What are some trends you see in AI upskilling, and education?
DD: There are a few trends that’s shaping how AVPN is thinking about the Phase 3 of the AI Opportunity Fund and each of them points to the same direction – AI literacy needs to go deeper, reach earlier, and account for who is actually being left out of the conversation.
- The shift from tool adoption to AI fluency
Optimism about AI in education is high . A recent Google research shows 77% of educators and 79% of university students believe learners will benefit from AI. Yet a massive gap exists in formal training. Students are adopting these tools, but schools are asking for the frameworks to catch up.
This is why Phase 3 of the AI Opportunity Fund moves beyond introducing workers to AI tools and focuses on building AI confidence, creativity, and critical thinking from the start of the talent pipeline. The programme positions it as a new form of foundational literacy, one that every learner, educator, and enterprise needs to participate fully in the next decade of economic and social change.
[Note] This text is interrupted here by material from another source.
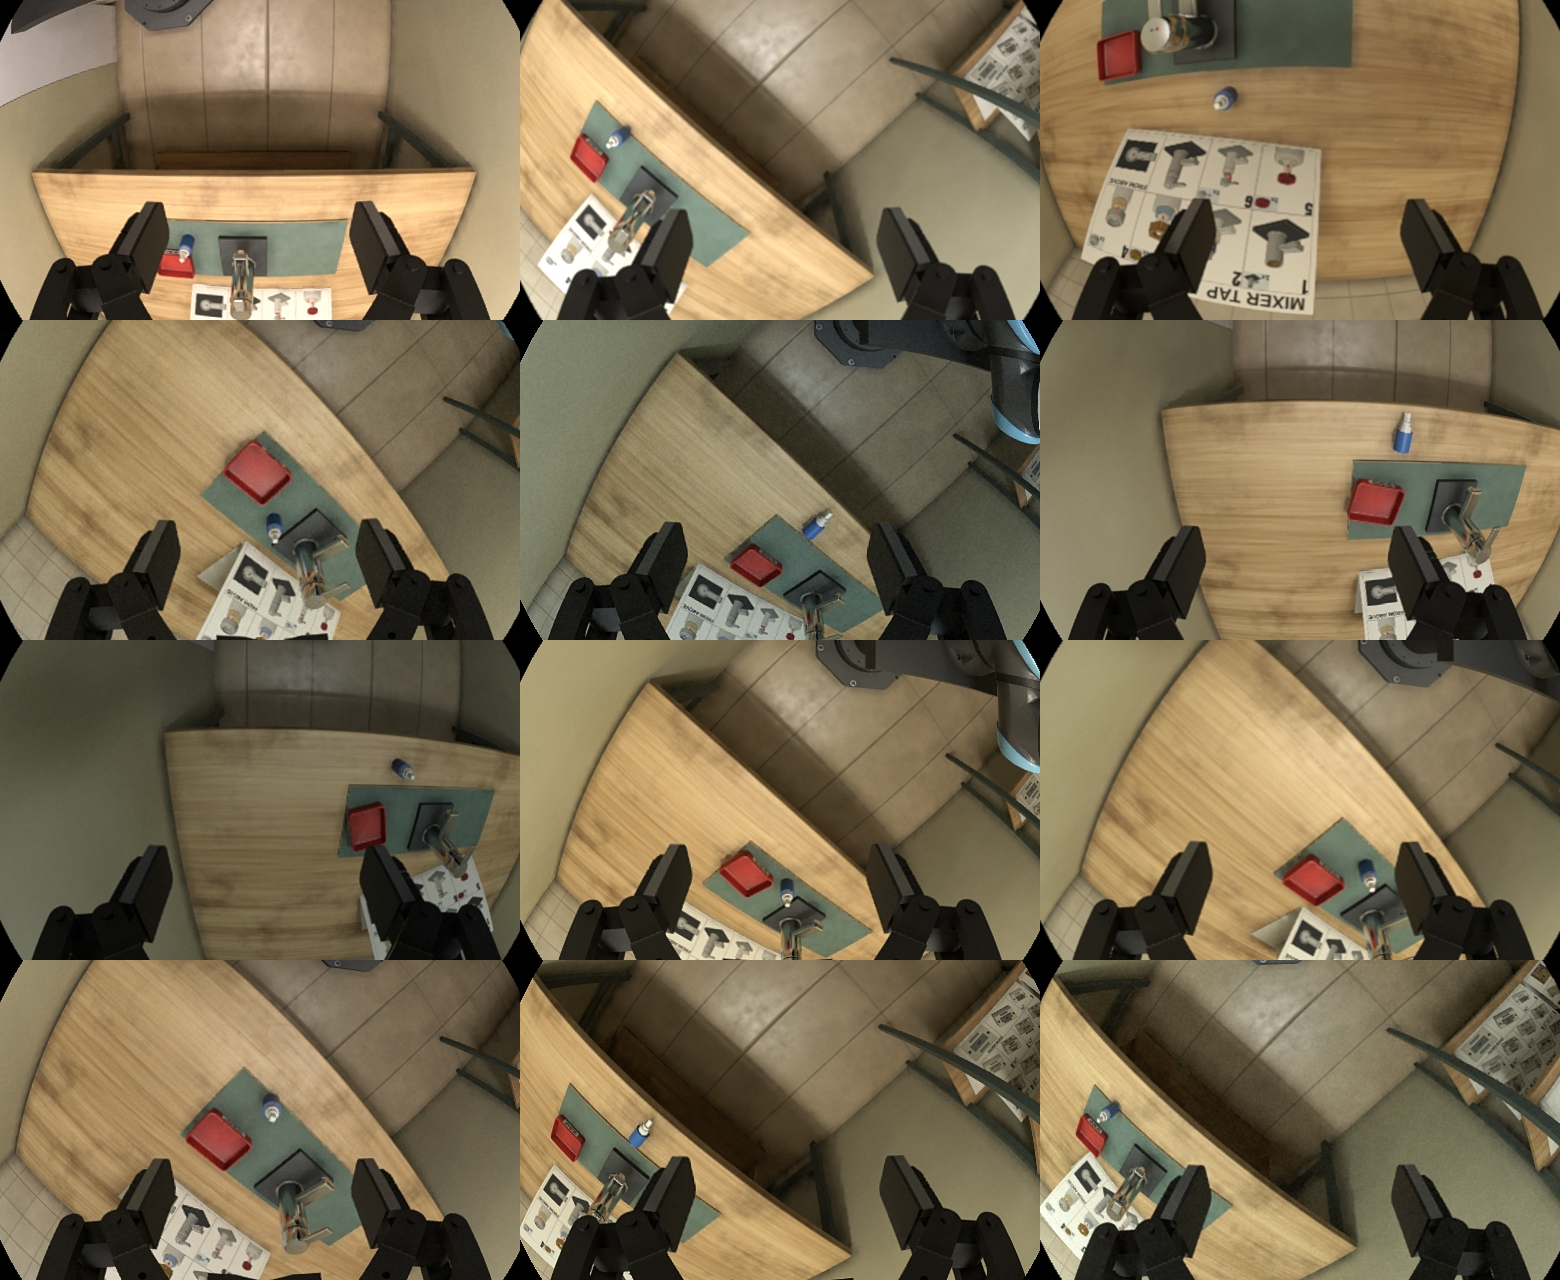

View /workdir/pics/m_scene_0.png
The expansion is expected to benefit more than 4.7 million people in education across the region, working through educators who can embed AI fluency into everyday learning rather than treating it as a separate subject. - Governments are formalizing AI skilling infrastructure, and the question is how policy translates into delivery
Across the region, national AI programmes are scaling up. Singapore’s National AI Impact Programme, launched in March 2026, aims to support 10,000 enterprises and train 100,000 workers to be ‘AI bilingual’ – combining domain expertise with practical AI skills – by 2029. This signals that the Singapore government is moving beyond basic digital literacy toward workers who can apply AI within their own field and redesign how they work.
But well-designed national strategies face real challenges in reaching workers on the ground. The workers who most need AI skilling, especially those in small businesses, informal employment, or lower-education segments, are typically the furthest from the formal training infrastructure that national programmes are built around. Reaching them requires more than good policy design. It requires locally embedded delivery – partners with community trust, content in local languages, and training built around how people actually work rather than how a national curriculum imagines they do.
AVPN’s AI Skilling Policy Toolkit is designed to support this translation at a regional level. It is built on insights from our AI for All report and engagements with policymakers across Asia Pacific. They then inform design principles for effective AI skilling into actionable policy considerations and implementation pathways that governments can act on through the skill development cycle. The goal is to provide a common reference point that helps governments move beyond isolated pilots toward coordinated, region-wide approaches. - The MSME gap is becoming harder to ignore
96% of Asia Pacific’s companies are MSMEs, employing between 50 and 80% of the local workforce. Yet they remain systematically underserved by most AI skilling initiatives, which are designed for larger organizations with dedicated HR and training functions.
For small business owners, the barrier is not awareness of AI’s potential. It is access to training that fits how they actually operate, one that is in their language, in their sector, around the rhythms of a business with no margin for downtime. The programmes making the most progress are the ones that work through trusted local partners, deliver in local languages, and focus on practical applications specific to the sector and market. This is the design logic behind AIM ASEAN, which is operating across all ten ASEAN member states with endorsement from the ASEAN Coordinating Committee on Micro, Small and Medium Enterprises (ACCMSME), toward a target of 100,000 MSMEs. - Different workers require fundamentally different AI upskilling and education approaches
AVPN’s AI for All research identifies several distinct worker segments, each facing different barriers and requiring different programme design. It highlights why a one-size-fits-all approach to AI training does not work.
For younger workers, the challenge is depth rather than access. While 1 in 5 young adults are already participating in AI skilling programmes, engagement does not directly translate into fluency. The focus for this group needs to shift from introductory awareness toward applied, role-specific capability that translates into changed behavior at work.
For mature workers aged 50 to 65, trust and language are the primary barriers. This group is 1.6 times more likely to distrust AI and twice as likely to cite language barriers as a major challenge. 51% of workers surveyed said multilingual programmes and language support would make training more accessible. In markets like Japan and South Korea, where older workers make up a significant share of the active workforce, this is not a peripheral concern but central to any credible regional AI training strategy.
For MSME owners and workers in the informal economy, the barrier is relevance and fit. Training needs to be built around real work contexts, delivered through trusted community partners, and structured around time constraints that formal programmes rarely account for.
For workers with disabilities, the barriers are different again. Indonesia’s Annika Linden Centre and Yayasan Plan International Indonesia, both AI Opportunity Fund grantees, delivers AI training through formats specifically designed for different disability types with the goal of supporting participants into stable, digitally-enabled employment.
The premise is simple: a programme that is not designed for how someone actually experiences the world is not accessible, regardless of whether it is technically available to them.